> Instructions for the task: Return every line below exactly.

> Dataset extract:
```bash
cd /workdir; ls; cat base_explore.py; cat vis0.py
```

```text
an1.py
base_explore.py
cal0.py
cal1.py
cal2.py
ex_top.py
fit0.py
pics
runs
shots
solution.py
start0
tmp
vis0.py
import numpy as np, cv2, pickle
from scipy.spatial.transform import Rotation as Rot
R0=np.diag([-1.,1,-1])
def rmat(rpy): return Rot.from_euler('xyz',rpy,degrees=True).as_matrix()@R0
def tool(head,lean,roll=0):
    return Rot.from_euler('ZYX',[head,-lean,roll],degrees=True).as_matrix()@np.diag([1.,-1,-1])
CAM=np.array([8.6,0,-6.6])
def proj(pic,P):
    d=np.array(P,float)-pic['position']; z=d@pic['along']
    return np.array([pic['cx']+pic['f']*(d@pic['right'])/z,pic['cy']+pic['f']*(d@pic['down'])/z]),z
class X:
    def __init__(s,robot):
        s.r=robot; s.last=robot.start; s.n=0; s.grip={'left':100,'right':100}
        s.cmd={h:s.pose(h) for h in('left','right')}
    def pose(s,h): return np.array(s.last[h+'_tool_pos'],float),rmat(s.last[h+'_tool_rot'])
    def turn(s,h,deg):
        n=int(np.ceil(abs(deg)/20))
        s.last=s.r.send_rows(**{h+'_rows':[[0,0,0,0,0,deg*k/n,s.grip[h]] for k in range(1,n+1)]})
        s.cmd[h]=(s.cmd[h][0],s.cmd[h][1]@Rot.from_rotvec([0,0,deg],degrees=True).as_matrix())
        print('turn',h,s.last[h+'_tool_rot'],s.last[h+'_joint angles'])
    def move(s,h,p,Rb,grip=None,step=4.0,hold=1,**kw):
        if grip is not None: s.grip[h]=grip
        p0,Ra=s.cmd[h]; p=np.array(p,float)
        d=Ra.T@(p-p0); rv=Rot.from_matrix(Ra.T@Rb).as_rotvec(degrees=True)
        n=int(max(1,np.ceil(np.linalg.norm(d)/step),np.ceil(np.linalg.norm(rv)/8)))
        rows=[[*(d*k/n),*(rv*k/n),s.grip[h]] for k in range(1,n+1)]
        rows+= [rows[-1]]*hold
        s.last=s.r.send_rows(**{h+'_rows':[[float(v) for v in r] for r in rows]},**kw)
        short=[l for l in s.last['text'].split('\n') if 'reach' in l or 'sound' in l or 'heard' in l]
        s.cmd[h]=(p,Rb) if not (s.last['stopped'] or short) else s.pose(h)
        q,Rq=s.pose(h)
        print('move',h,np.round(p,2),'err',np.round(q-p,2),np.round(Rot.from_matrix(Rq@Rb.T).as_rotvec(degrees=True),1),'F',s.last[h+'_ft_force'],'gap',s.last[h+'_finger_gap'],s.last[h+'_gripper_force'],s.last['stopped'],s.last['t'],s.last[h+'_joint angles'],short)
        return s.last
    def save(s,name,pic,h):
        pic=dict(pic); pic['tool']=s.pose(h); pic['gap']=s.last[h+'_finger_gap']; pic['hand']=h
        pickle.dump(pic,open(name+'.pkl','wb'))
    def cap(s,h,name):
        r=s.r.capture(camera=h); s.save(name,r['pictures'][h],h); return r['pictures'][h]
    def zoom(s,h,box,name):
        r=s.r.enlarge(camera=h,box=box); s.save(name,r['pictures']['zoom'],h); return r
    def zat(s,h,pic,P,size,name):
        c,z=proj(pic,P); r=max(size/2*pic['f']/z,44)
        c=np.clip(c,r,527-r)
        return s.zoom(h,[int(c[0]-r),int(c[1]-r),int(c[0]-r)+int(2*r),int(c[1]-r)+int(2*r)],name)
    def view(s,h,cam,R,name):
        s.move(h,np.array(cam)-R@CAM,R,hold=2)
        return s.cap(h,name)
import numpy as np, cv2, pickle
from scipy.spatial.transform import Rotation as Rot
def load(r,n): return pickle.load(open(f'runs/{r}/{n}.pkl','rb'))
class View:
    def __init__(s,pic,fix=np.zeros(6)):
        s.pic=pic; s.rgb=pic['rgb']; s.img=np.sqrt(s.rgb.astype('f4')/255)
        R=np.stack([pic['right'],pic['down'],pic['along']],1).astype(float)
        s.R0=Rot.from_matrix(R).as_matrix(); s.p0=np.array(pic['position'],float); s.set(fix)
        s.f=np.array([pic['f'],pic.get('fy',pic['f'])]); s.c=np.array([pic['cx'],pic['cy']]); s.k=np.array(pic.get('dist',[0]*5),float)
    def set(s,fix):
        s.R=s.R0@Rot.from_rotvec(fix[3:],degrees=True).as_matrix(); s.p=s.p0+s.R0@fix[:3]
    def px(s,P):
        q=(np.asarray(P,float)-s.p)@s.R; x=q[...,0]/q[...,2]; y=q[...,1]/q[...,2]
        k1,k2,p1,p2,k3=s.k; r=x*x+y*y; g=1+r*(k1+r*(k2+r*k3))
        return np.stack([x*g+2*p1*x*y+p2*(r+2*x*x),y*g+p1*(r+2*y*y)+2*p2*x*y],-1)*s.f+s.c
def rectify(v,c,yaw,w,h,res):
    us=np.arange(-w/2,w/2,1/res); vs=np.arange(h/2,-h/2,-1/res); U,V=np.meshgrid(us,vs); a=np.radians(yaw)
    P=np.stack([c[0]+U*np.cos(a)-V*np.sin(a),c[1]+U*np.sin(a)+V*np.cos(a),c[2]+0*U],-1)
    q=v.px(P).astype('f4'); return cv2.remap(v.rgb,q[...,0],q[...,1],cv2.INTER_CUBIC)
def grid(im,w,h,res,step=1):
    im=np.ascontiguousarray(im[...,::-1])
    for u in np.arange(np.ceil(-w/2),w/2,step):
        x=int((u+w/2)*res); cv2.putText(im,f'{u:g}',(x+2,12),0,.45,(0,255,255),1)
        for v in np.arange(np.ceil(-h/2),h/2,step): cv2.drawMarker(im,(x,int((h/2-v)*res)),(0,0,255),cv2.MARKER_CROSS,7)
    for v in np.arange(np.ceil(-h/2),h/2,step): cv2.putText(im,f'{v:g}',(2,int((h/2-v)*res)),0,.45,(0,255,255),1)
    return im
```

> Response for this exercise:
```bash
cd /workdir; ls; cat base_explore.py; cat vis0.py
```

```text
an1.py
base_explore.py
cal0.py
cal1.py
cal2.py
ex_top.py
fit0.py
pics
runs
shots
solution.py
start0
tmp
vis0.py
import numpy as np, cv2, pickle
from scipy.spatial.transform import Rotation as Rot
R0=np.diag([-1.,1,-1])
def rmat(rpy): return Rot.from_euler('xyz',rpy,degrees=True).as_matrix()@R0
def tool(head,lean,roll=0):
    return Rot.from_euler('ZYX',[head,-lean,roll],degrees=True).as_matrix()@np.diag([1.,-1,-1])
CAM=np.array([8.6,0,-6.6])
def proj(pic,P):
    d=np.array(P,float)-pic['position']; z=d@pic['along']
    return np.array([pic['cx']+pic['f']*(d@pic['right'])/z,pic['cy']+pic['f']*(d@pic['down'])/z]),z
class X:
    def __init__(s,robot):
        s.r=robot; s.last=robot.start; s.n=0; s.grip={'left':100,'right':100}
        s.cmd={h:s.pose(h) for h in('left','right')}
    def pose(s,h): return np.array(s.last[h+'_tool_pos'],float),rmat(s.last[h+'_tool_rot'])
    def turn(s,h,deg):
        n=int(np.ceil(abs(deg)/20))
        s.last=s.r.send_rows(**{h+'_rows':[[0,0,0,0,0,deg*k/n,s.grip[h]] for k in range(1,n+1)]})
        s.cmd[h]=(s.cmd[h][0],s.cmd[h][1]@Rot.from_rotvec([0,0,deg],degrees=True).as_matrix())
        print('turn',h,s.last[h+'_tool_rot'],s.last[h+'_joint angles'])
    def move(s,h,p,Rb,grip=None,step=4.0,hold=1,**kw):
        if grip is not None: s.grip[h]=grip
        p0,Ra=s.cmd[h]; p=np.array(p,float)
        d=Ra.T@(p-p0); rv=Rot.from_matrix(Ra.T@Rb).as_rotvec(degrees=True)
        n=int(max(1,np.ceil(np.linalg.norm(d)/step),np.ceil(np.linalg.norm(rv)/8)))
        rows=[[*(d*k/n),*(rv*k/n),s.grip[h]] for k in range(1,n+1)]
        rows+= [rows[-1]]*hold
        s.last=s.r.send_rows(**{h+'_rows':[[float(v) for v in r] for r in rows]},**kw)
        short=[l for l in s.last['text'].split('\n') if 'reach' in l or 'sound' in l or 'heard' in l]
        s.cmd[h]=(p,Rb) if not (s.last['stopped'] or short) else s.pose(h)
        q,Rq=s.pose(h)
        print('move',h,np.round(p,2),'err',np.round(q-p,2),np.round(Rot.from_matrix(Rq@Rb.T).as_rotvec(degrees=True),1),'F',s.last[h+'_ft_force'],'gap',s.last[h+'_finger_gap'],s.last[h+'_gripper_force'],s.last['stopped'],s.last['t'],s.last[h+'_joint angles'],short)
        return s.last
    def save(s,name,pic,h):
        pic=dict(pic); pic['tool']=s.pose(h); pic['gap']=s.last[h+'_finger_gap']; pic['hand']=h
        pickle.dump(pic,open(name+'.pkl','wb'))
    def cap(s,h,name):
        r=s.r.capture(camera=h); s.save(name,r['pictures'][h],h); return r['pictures'][h]
    def zoom(s,h,box,name):
        r=s.r.enlarge(camera=h,box=box); s.save(name,r['pictures']['zoom'],h); return r
    def zat(s,h,pic,P,size,name):
        c,z=proj(pic,P); r=max(size/2*pic['f']/z,44)
        c=np.clip(c,r,527-r)
        return s.zoom(h,[int(c[0]-r),int(c[1]-r),int(c[0]-r)+int(2*r),int(c[1]-r)+int(2*r)],name)
    def view(s,h,cam,R,name):
        s.move(h,np.array(cam)-R@CAM,R,hold=2)
        return s.cap(h,name)
import numpy as np, cv2, pickle
from scipy.spatial.transform import Rotation as Rot
def load(r,n): return pickle.load(open(f'runs/{r}/{n}.pkl','rb'))
class View:
    def __init__(s,pic,fix=np.zeros(6)):
        s.pic=pic; s.rgb=pic['rgb']; s.img=np.sqrt(s.rgb.astype('f4')/255)
        R=np.stack([pic['right'],pic['down'],pic['along']],1).astype(float)
        s.R0=Rot.from_matrix(R).as_matrix(); s.p0=np.array(pic['position'],float); s.set(fix)
        s.f=np.array([pic['f'],pic.get('fy',pic['f'])]); s.c=np.array([pic['cx'],pic['cy']]); s.k=np.array(pic.get('dist',[0]*5),float)
    def set(s,fix):
        s.R=s.R0@Rot.from_rotvec(fix[3:],degrees=True).as_matrix(); s.p=s.p0+s.R0@fix[:3]
    def px(s,P):
        q=(np.asarray(P,float)-s.p)@s.R; x=q[...,0]/q[...,2]; y=q[...,1]/q[...,2]
        k1,k2,p1,p2,k3=s.k; r=x*x+y*y; g=1+r*(k1+r*(k2+r*k3))
        return np.stack([x*g+2*p1*x*y+p2*(r+2*x*x),y*g+p1*(r+2*y*y)+2*p2*x*y],-1)*s.f+s.c
def rectify(v,c,yaw,w,h,res):
    us=np.arange(-w/2,w/2,1/res); vs=np.arange(h/2,-h/2,-1/res); U,V=np.meshgrid(us,vs); a=np.radians(yaw)
    P=np.stack([c[0]+U*np.cos(a)-V*np.sin(a),c[1]+U*np.sin(a)+V*np.cos(a),c[2]+0*U],-1)
    q=v.px(P).astype('f4'); return cv2.remap(v.rgb,q[...,0],q[...,1],cv2.INTER_CUBIC)
def grid(im,w,h,res,step=1):
    im=np.ascontiguousarray(im[...,::-1])
    for u in np.arange(np.ceil(-w/2),w/2,step):
        x=int((u+w/2)*res); cv2.putText(im,f'{u:g}',(x+2,12),0,.45,(0,255,255),1)
        for v in np.arange(np.ceil(-h/2),h/2,step): cv2.drawMarker(im,(x,int((h/2-v)*res)),(0,0,255),cv2.MARKER_CROSS,7)
    for v in np.arange(np.ceil(-h/2),h/2,step): cv2.putText(im,f'{v:g}',(2,int((h/2-v)*res)),0,.45,(0,255,255),1)
    return im
```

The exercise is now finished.